Тогда Денис объяснил ей, откуда берется электричество, как попадает в дом и куда девается, когда за него годами никто не платит. Еще он объяснил Даше, сколько стоит килограмм алюминия, и поделился собственным опытом в этой области — когда-то, на заре туманной юности, он с приятелями зарабатывали на портвейн, срезая со столбов километры проводов под напряжением и обесточивая целые деревни. По его словам, существовало не менее десятка причин тому, чтобы электричества здесь не было, и ни одной — чтобы оно было. «Забыли, наверное, что такое место вообще существует», — сказал он в заключение своей лекции.
Даша была шокирована; Денис тоже. Она не подозревала, что всю жизнь прожила дура дурой, и была очень неприятно поражена этим открытием; Денис же, похоже, никак не мог оправиться после того, как узнал, что в чем-то превосходит свою принцессу. Правда, Даша оправилась от шока первой и удивила Дениса, придумав, как извлечь пользу из найденного «гиперболоида». На следующий день Денис оседлал трескучий, купленный за бесценок у какого-то алкаша мопед и укатил на нем в ближайший райцентр, откуда вернулся с дешевым отечественным фотоаппаратом, пленкой и набором химикалий для проявки и печатания фотографий. Даша понятия не имела, как управляться с архаичной «Сменой», не говоря уже о том, чтобы вручную печатать снимки. К счастью, все это знал Денис. Процесс печатания фотографий заворожил Дашу, в нем было что-то романтичное, сродни тому чувству, которое она испытала, лежа на полке в бане и сладко вздрагивая от ударов распаренного березового веника. Это было что-то из прошлого века: ванночки, красный фонарь и изображение, которое само собой проступает на погруженном в прозрачный раствор листке белой бумаги.

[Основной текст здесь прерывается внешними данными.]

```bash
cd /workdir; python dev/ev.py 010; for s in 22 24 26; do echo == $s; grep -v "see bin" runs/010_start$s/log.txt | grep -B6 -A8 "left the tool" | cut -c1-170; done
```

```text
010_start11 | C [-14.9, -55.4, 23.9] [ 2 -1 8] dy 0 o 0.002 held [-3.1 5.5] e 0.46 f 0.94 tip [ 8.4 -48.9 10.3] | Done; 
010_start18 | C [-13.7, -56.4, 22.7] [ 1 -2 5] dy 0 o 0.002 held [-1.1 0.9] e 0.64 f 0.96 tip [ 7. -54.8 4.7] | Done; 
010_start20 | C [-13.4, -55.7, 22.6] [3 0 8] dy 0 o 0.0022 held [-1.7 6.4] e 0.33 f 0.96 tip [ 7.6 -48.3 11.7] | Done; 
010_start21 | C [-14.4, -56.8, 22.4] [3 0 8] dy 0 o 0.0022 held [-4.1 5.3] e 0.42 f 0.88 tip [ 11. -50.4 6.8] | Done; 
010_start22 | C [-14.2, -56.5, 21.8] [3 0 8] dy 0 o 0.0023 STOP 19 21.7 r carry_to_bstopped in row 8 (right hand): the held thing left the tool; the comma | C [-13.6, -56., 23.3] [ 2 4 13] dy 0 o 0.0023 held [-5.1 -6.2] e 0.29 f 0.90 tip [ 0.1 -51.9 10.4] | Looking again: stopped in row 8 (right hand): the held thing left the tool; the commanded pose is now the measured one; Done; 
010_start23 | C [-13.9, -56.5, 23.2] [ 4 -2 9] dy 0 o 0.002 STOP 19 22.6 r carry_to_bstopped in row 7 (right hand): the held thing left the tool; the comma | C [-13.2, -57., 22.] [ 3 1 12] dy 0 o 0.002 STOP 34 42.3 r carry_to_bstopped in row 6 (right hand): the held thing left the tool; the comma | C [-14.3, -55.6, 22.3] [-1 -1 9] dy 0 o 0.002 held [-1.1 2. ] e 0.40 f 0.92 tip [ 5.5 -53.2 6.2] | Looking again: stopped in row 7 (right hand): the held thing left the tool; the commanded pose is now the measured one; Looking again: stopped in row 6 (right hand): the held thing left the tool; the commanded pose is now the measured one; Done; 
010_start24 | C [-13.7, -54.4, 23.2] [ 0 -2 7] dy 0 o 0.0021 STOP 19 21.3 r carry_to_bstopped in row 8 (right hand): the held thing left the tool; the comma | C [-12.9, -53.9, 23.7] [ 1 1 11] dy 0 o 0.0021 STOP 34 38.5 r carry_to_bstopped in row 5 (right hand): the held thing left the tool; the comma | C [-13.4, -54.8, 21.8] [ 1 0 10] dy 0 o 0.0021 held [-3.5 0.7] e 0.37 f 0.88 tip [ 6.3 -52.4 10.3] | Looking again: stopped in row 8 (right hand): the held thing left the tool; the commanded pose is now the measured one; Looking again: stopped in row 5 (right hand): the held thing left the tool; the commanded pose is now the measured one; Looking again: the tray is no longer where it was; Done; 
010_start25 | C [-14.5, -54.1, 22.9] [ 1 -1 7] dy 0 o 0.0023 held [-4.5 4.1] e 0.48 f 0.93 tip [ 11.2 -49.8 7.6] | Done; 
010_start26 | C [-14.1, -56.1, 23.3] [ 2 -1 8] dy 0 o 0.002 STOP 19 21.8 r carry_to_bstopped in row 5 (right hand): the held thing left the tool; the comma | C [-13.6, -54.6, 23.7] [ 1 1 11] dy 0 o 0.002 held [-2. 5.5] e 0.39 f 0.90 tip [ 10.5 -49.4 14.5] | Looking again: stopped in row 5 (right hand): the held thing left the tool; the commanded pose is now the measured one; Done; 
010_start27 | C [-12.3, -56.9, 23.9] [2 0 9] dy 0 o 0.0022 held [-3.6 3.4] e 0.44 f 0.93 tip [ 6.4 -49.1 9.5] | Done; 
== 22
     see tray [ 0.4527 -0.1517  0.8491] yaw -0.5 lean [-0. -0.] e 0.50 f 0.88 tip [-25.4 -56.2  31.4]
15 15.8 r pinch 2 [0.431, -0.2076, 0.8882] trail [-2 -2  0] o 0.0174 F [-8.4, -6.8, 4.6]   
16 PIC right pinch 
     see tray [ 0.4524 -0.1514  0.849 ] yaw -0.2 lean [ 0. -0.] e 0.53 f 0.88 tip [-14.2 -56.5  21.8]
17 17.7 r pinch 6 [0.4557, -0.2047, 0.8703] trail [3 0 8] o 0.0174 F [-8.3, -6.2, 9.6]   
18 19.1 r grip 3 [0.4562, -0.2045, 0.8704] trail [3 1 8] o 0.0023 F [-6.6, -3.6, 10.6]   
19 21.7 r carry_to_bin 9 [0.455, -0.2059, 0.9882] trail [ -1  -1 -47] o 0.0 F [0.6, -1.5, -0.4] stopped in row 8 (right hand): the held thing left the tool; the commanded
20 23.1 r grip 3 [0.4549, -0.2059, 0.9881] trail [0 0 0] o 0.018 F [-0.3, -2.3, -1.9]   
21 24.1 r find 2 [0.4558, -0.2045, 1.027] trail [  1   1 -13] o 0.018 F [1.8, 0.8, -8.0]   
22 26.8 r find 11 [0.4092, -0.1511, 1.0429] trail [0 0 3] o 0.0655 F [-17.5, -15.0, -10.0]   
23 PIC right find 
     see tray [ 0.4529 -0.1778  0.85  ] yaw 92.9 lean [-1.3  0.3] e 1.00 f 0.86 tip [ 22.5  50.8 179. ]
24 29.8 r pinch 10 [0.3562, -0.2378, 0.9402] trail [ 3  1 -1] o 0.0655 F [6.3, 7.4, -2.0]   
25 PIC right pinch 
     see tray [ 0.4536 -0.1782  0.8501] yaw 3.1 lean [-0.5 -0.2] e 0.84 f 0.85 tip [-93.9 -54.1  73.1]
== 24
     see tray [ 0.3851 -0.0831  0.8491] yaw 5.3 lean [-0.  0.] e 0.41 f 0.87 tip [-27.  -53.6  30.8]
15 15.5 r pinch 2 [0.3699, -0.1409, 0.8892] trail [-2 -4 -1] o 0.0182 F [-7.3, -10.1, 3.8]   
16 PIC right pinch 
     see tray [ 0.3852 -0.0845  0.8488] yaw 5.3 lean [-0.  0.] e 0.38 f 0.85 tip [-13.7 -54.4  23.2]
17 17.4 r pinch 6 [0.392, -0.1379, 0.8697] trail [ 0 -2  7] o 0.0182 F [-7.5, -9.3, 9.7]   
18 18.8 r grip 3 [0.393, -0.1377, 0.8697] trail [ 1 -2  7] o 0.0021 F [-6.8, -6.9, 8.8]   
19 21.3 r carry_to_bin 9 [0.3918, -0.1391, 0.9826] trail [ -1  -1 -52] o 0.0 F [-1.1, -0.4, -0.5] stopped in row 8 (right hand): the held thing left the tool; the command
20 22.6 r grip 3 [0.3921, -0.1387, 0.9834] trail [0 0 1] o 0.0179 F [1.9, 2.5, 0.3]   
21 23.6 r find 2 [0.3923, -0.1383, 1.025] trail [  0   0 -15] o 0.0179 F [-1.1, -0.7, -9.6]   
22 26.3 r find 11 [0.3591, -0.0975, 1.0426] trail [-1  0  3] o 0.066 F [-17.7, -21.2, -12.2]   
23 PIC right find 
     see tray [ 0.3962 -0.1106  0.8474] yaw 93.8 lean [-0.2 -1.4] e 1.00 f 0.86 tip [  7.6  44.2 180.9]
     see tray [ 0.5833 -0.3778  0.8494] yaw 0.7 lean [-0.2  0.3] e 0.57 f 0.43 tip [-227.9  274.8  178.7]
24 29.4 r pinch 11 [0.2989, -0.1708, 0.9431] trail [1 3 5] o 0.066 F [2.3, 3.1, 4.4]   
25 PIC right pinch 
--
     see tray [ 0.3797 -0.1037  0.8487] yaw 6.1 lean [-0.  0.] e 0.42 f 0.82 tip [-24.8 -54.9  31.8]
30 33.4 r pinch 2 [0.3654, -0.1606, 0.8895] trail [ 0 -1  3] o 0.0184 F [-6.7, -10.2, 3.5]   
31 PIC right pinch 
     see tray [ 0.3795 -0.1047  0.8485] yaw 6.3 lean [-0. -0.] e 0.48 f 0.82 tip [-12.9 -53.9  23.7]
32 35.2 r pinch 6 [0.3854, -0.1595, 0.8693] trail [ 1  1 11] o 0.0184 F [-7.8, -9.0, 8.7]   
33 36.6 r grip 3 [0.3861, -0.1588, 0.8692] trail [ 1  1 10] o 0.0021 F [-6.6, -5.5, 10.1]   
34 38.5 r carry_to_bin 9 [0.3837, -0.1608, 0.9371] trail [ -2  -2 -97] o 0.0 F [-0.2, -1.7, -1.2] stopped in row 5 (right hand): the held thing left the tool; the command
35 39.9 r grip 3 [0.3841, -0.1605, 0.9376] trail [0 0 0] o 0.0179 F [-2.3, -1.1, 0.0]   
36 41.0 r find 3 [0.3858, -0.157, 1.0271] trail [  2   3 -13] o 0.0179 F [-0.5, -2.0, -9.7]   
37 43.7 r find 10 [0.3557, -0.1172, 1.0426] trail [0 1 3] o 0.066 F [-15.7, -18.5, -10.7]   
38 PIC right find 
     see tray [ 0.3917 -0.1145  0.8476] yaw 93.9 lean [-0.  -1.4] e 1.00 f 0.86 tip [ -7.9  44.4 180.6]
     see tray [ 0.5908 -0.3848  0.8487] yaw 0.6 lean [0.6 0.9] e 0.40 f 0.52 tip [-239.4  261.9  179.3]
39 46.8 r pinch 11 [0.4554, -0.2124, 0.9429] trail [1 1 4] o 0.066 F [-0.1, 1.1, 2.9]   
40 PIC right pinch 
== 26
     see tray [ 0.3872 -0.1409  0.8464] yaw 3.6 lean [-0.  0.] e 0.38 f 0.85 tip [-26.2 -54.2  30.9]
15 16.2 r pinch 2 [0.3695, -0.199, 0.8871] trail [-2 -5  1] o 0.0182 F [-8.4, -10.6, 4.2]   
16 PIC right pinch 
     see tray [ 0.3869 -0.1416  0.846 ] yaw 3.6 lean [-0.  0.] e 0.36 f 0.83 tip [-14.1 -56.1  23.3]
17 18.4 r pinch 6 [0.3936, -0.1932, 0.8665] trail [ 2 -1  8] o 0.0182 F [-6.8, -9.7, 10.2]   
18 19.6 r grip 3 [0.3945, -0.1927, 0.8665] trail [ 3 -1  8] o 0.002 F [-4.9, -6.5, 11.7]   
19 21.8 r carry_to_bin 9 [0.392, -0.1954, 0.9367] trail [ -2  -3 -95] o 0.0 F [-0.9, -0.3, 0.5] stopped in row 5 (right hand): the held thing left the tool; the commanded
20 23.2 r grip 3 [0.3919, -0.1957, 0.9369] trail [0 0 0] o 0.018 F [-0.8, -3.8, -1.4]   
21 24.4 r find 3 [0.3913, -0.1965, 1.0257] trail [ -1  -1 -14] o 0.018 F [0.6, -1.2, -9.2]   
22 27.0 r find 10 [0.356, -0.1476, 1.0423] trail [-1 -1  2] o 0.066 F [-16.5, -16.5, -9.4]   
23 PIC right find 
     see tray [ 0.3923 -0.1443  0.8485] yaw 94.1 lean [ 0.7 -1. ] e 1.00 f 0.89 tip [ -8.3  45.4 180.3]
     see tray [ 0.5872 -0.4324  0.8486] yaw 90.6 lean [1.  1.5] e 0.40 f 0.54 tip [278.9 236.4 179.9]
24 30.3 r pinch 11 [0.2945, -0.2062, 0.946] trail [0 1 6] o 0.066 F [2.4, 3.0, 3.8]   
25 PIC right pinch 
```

Выбрав из груды отщелканных фотографий самую жуткую, они решили отправить ее Андрею Васильевичу Казакову. Отправлять конверт по почте было нельзя: Казаков думал, что они в Европе, и Даше хотелось, чтобы он пребывал в этой уверенности и дальше. Поэтому было решено, что снимок в Москву отвезет Денис. Даше ужасно хотелось поехать самой, но она понимала, что это опасно, и скрепя сердце отправила в город Дэна. Кто бы только знал, чего ей это стоило! Впрочем, Денис, кажется, знал и, уходя утром из дома, сказал: «Только ты, Дарья, того… Ты меня дождись, ладно?» — «Я дождусь, — сказала Даша, — только ты сам вернись. Не бросай меня, ладно? Я тут без тебя пропаду. Пообещай, что вернешься». — «Смешная, — сказал тогда Дэн. — А ты бы не вернулась?» — «Я бы обязательно вернулась», — сказала Даша с уверенностью, которой вовсе не испытывала.
И вот он вернулся — увы, непобедивший, но и непобежденный. Даша вдруг испытала такой прилив благодарности, такую нежность к этому человеку за то, что он не бросил ее здесь одну, что простила ему даже то, что он заставил ее готовить суп из сухого концентрата, а сам в это время валялся в постели, как постоялец пятизвездочного отеля.
— Слушай, — сказала она, помешивая уродливой ложкой неаппетитное варево, — а откуда ты ему звонил? Из таксофона?
— Еще чего. — Денис подошел к ней сзади, обнял за плечи и поцеловал за ухом. — Знаешь пословицу: с кем поведешься, от того и наберешься?
— Ну? — сказала Даша.
— Ну, я заглянул в МГУ… на филфак, кажется. Походил по коридорам, потолкался среди молодежи… Какая-то девчонка говорила по мобильному, а потом бросила его в сумочку, и ушла в туалет — курить, наверное. А сумочку оставила на подоконнике. Ну, я и того… воспользовался. Поговорил и вернул, все по-честному. А если девчонку вычислят по номеру, нам-то что? Пусть думают, что тебя похитила целая банда. Одни удерживают тебя в каком-нибудь бельгийском подвале, а другие здесь, в Москве, присматривают за папашей, чтобы не наделал глупостей… Ну что, я способный ученик?